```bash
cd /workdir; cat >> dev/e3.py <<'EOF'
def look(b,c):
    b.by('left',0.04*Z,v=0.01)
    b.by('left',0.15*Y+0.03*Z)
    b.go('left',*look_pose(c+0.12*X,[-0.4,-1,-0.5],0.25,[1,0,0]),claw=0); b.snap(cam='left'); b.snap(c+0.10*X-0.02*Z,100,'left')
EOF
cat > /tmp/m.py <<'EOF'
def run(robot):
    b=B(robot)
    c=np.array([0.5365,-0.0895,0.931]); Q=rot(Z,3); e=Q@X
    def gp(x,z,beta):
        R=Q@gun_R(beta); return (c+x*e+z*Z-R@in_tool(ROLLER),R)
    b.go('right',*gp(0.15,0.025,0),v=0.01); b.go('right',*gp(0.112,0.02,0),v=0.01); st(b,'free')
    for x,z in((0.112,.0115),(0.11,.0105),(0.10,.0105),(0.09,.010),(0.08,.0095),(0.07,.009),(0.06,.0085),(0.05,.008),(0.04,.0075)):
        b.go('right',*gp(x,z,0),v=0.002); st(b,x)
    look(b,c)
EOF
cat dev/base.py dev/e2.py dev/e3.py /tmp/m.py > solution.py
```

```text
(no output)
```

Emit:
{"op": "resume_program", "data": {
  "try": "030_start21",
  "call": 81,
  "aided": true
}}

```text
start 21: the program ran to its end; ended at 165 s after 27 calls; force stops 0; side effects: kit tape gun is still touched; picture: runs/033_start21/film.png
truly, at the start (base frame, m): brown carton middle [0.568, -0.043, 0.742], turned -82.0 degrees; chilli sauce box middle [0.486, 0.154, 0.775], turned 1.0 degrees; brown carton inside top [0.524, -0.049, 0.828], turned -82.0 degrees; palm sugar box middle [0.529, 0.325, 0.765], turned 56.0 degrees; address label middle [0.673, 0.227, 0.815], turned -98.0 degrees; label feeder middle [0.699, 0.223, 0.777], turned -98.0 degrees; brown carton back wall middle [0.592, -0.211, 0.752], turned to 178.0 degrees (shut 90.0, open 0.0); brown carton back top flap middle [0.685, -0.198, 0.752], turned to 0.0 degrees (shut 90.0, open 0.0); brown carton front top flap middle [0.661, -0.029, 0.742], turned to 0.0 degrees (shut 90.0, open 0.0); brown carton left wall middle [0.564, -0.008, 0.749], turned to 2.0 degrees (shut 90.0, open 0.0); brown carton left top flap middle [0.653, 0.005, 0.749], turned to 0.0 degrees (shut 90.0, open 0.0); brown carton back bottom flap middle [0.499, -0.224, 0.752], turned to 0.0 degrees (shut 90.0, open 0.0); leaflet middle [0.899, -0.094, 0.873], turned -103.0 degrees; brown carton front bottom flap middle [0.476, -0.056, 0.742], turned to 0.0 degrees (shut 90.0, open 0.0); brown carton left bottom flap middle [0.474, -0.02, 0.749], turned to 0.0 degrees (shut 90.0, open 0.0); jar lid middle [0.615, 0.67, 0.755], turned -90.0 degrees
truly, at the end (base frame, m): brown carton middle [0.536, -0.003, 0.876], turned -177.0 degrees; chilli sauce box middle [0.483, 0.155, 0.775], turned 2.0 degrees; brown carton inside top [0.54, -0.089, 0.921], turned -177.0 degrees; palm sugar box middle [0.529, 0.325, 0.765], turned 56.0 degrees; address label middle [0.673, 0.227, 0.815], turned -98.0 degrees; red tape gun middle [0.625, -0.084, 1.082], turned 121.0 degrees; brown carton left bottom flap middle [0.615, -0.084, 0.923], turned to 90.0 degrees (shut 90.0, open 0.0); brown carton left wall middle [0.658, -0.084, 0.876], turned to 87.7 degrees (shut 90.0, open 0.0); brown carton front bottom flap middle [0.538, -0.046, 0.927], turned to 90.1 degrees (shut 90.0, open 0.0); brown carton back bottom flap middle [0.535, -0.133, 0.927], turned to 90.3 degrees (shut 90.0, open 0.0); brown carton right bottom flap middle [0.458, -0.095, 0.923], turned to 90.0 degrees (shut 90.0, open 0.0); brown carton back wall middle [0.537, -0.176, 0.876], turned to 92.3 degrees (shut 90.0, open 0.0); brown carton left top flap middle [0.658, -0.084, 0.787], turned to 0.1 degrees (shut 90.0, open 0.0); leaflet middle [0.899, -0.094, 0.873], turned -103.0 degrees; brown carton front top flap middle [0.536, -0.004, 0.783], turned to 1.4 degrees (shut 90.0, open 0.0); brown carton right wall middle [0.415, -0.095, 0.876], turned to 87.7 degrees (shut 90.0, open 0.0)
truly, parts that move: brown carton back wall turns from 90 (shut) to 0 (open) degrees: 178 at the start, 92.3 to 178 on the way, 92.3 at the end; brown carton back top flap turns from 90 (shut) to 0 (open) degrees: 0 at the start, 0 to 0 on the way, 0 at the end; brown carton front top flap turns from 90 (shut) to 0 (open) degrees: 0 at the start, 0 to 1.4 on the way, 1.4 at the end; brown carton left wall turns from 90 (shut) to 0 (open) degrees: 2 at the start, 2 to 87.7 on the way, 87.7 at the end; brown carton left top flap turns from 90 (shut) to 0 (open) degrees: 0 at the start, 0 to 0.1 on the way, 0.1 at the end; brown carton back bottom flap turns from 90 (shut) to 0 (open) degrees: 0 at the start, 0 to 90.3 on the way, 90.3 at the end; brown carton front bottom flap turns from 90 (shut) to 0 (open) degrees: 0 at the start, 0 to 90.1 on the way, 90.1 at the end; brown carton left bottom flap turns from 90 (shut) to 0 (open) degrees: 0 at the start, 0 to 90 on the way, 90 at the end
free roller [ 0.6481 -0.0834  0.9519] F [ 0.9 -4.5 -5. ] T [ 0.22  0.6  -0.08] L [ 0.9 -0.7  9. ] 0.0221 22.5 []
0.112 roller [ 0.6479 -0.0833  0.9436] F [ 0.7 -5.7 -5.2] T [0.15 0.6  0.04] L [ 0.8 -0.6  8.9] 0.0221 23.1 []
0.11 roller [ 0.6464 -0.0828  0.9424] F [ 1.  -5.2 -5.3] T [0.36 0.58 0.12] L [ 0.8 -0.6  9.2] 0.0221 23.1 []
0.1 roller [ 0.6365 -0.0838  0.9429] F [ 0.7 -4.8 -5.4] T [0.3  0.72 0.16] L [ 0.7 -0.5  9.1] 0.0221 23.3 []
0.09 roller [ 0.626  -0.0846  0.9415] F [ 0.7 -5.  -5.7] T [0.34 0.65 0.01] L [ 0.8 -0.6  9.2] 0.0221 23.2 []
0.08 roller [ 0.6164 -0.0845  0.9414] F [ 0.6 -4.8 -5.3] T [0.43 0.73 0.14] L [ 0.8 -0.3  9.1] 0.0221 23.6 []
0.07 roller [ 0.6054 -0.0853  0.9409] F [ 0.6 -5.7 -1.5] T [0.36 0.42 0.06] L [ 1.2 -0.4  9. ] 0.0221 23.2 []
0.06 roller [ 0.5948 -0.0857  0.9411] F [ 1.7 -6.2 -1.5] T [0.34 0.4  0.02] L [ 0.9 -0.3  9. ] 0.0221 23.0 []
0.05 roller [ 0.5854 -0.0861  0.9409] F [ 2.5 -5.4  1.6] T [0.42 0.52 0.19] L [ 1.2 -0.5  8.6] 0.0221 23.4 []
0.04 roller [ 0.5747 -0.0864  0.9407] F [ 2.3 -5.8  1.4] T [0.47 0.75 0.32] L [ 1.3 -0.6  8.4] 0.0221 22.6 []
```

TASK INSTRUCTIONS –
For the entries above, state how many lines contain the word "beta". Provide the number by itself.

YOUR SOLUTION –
2